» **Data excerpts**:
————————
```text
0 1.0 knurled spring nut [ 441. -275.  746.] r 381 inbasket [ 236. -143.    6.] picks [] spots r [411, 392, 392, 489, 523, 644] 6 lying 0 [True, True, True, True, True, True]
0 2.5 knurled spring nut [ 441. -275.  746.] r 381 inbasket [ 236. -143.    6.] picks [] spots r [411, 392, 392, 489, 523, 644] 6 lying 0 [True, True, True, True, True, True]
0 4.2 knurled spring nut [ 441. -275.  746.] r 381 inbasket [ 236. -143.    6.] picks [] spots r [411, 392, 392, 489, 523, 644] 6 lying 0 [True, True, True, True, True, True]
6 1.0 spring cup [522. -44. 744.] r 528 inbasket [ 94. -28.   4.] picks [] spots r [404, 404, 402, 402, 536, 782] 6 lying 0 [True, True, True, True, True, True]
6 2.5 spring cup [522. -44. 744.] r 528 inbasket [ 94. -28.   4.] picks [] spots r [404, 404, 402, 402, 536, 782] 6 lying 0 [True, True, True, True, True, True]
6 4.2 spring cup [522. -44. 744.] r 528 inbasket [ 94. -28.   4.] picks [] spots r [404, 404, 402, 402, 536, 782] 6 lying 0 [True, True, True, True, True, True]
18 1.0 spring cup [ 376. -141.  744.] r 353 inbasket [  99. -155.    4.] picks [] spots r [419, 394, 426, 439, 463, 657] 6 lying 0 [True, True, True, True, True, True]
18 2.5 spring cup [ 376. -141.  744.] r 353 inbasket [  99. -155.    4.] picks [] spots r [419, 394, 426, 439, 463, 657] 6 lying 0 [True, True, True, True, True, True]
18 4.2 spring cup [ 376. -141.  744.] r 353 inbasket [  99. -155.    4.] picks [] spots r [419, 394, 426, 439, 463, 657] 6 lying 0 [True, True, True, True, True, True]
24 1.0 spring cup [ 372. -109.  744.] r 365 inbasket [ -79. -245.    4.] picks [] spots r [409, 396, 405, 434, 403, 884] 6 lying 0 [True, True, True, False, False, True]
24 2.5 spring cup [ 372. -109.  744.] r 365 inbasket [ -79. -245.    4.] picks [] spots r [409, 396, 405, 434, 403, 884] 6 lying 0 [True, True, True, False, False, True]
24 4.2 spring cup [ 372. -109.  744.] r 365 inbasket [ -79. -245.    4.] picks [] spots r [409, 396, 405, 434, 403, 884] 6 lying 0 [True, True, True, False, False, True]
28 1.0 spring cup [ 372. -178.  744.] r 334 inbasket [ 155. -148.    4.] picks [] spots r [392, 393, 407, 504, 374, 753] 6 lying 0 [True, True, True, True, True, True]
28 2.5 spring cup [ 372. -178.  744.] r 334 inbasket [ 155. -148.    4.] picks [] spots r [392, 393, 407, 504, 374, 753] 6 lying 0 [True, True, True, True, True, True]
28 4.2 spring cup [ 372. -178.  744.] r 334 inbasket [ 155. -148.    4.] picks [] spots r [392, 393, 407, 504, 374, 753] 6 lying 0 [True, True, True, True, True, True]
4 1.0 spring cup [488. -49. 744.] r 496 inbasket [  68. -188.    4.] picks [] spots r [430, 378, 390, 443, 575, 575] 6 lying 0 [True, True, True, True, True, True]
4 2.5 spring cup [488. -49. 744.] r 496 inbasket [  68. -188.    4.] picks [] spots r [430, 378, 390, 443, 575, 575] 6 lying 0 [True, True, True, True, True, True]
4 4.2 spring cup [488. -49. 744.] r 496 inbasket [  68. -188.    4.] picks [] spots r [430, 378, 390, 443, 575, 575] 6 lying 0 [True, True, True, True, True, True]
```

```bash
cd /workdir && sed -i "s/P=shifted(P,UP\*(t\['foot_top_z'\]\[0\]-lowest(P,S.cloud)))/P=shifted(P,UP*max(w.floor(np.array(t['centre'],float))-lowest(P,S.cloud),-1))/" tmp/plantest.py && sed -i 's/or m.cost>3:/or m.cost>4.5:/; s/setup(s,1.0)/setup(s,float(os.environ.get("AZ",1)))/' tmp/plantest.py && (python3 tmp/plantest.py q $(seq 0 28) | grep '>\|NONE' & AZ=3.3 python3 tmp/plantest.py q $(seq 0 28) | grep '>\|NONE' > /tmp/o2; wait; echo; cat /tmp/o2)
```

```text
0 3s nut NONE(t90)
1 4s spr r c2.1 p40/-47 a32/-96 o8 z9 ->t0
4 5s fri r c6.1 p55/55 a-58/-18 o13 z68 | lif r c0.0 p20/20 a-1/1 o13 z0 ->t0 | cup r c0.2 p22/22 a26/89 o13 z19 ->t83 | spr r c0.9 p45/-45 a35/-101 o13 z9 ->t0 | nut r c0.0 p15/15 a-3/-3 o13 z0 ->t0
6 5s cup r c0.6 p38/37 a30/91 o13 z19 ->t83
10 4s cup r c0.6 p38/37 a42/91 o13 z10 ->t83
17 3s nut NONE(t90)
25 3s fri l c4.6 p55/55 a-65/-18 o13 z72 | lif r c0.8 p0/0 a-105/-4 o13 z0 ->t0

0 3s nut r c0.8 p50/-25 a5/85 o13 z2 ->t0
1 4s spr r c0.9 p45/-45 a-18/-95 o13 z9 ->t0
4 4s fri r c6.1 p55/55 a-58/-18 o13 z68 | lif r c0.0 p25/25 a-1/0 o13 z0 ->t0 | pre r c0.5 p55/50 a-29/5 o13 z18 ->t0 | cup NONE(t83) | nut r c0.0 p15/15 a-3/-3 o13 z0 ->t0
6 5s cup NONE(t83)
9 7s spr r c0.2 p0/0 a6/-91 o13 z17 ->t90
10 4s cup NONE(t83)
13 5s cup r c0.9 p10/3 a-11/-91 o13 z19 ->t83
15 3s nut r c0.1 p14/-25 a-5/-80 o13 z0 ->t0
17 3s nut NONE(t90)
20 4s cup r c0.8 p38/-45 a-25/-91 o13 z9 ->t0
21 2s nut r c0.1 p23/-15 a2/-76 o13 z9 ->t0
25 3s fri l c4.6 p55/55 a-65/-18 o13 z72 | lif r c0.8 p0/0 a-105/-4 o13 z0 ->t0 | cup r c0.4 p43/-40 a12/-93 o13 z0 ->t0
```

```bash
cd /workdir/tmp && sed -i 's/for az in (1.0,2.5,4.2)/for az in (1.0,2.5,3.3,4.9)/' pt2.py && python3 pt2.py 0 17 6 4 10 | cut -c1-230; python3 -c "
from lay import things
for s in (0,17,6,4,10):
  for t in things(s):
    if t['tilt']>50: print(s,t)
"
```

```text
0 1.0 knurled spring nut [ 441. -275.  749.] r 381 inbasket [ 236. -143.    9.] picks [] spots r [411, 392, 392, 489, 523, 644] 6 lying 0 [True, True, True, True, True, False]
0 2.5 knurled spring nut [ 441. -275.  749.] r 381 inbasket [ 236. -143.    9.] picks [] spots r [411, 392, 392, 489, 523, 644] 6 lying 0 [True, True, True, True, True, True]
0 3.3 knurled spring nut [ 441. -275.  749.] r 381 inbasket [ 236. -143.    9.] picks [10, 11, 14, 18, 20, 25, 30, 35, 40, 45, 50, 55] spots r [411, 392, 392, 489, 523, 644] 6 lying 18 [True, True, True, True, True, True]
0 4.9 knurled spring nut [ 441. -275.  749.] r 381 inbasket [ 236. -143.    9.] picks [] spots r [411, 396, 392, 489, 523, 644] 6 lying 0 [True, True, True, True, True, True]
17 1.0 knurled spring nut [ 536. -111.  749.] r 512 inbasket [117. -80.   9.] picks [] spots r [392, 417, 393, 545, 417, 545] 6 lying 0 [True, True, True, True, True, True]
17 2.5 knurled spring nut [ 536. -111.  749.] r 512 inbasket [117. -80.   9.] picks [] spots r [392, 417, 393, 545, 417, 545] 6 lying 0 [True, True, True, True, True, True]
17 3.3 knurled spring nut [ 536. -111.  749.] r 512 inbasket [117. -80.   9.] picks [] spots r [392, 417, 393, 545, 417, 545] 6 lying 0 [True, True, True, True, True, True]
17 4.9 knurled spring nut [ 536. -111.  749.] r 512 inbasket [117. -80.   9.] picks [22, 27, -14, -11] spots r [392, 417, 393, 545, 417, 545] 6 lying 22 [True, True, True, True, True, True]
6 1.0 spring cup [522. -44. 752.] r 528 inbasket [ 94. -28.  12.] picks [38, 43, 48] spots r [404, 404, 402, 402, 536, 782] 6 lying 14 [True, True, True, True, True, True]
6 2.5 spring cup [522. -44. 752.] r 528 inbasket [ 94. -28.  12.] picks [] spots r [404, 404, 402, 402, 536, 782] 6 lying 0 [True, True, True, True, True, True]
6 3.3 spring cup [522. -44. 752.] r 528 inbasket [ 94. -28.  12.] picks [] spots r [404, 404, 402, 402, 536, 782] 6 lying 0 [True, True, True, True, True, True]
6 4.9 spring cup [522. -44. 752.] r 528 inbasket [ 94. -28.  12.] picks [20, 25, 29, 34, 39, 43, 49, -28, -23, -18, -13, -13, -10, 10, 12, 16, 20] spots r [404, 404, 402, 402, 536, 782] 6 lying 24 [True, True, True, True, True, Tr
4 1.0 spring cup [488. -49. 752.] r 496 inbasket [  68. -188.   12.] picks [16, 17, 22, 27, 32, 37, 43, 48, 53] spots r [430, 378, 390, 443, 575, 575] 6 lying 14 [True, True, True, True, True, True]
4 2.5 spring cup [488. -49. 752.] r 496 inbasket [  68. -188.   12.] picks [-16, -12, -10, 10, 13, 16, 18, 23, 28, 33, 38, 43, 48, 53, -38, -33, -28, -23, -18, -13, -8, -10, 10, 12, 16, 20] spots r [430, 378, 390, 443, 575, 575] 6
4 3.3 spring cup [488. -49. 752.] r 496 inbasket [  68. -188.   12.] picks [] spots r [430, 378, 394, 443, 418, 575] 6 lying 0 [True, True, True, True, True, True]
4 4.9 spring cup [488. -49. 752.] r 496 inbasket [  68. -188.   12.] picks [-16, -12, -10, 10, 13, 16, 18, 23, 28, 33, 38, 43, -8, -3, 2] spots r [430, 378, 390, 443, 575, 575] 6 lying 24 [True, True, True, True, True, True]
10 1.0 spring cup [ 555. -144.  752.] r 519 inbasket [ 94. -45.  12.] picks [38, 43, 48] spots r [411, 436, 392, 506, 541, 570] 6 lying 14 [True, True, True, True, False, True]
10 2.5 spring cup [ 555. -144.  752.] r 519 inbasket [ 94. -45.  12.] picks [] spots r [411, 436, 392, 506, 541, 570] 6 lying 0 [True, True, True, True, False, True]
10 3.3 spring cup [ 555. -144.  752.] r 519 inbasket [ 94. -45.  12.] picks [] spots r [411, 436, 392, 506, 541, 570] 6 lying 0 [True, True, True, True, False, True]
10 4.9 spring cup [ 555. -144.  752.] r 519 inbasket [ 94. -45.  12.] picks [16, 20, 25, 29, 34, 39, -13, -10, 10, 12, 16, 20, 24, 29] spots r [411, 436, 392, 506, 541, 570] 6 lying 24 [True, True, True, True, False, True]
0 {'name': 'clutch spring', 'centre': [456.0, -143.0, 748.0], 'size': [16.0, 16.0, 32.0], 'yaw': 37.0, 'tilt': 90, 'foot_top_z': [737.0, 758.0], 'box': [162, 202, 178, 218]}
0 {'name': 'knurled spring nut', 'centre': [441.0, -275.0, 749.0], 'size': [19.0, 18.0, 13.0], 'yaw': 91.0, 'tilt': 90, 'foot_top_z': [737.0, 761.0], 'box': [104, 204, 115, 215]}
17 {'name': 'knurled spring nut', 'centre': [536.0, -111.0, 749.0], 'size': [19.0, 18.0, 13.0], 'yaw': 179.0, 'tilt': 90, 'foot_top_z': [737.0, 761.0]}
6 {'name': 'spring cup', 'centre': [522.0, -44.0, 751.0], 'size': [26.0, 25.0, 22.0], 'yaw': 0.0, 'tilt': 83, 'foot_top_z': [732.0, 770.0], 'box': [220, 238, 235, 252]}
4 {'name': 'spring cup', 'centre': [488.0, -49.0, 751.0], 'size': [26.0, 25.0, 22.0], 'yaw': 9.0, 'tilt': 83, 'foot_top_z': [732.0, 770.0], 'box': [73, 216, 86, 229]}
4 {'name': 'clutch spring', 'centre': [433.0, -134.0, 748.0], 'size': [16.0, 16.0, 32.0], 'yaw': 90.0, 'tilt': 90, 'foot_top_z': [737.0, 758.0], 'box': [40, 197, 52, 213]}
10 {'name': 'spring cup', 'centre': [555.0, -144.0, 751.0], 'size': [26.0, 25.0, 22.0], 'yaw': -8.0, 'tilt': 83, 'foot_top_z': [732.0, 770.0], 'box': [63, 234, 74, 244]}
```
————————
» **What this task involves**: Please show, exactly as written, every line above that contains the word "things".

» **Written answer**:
from lay import things
  for t in things(s):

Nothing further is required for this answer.